Open sean-lagger opened 1 year ago

sean-lagger commented 1 year ago

As of now, the beforeError hook only handles HTTPErrors. A hook for handling errors like TimeoutError would be beneficial to avoid having to wrap every request call in try { ... } catch { ... } blocks

cerinoligutom commented 1 year ago

Is there a particular reason why TimeoutErrors do not go to the beforeError hook?

Our use case is to centralize all errors coming from this library and we're expecting that TimeoutError would go through beforeError as well, however it does not so we end up having to do try...catch statements downstream everywhere just so we could catch the TimeoutError thrown by this library. Is there a more elegant way to achieve this with the current API as of v0.33.3?
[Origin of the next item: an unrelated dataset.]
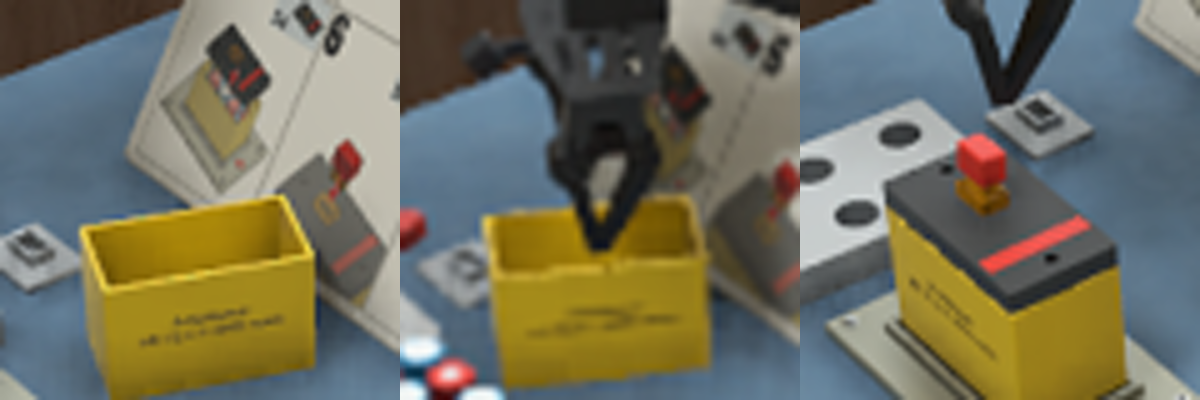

sindresorhus commented 1 year ago

The hook was originally designed to let users enrich HTTP response errors. It also does not receive network errors.

Just out of curiosity, if it would receive TimeoutError, what would you do with it in the hook?

sean-lagger commented 1 year ago

Basically the intent is to have a centralized way to handle errors like TimeoutError so that we don't have to run a try...catch for every call while still leveraging the Ky instance.

"Just out of curiosity, if it would receive TimeoutError, what would you do with it in the hook?" Primarily communicating that a timeout error has occurred to the user in the UI, amongst other things

sindresorhus commented 1 year ago

Primarily communicating that a timeout error has occurred to the user in the UI, amongst other things

The hook expects you to return an error though, so even if it supported receiving TimeoutError, you would not be able to silence the error.

The hook function receives a HTTPError as an argument and should return an instance of HTTPError. - https://github.com/sindresorhus/ky#hooksbeforeerror

sindresorhus commented 1 year ago

Basically the intent is to have a centralized way to handle errors like TimeoutError so that we don't have to run a try...catch for every call while still leveraging the Ky instance.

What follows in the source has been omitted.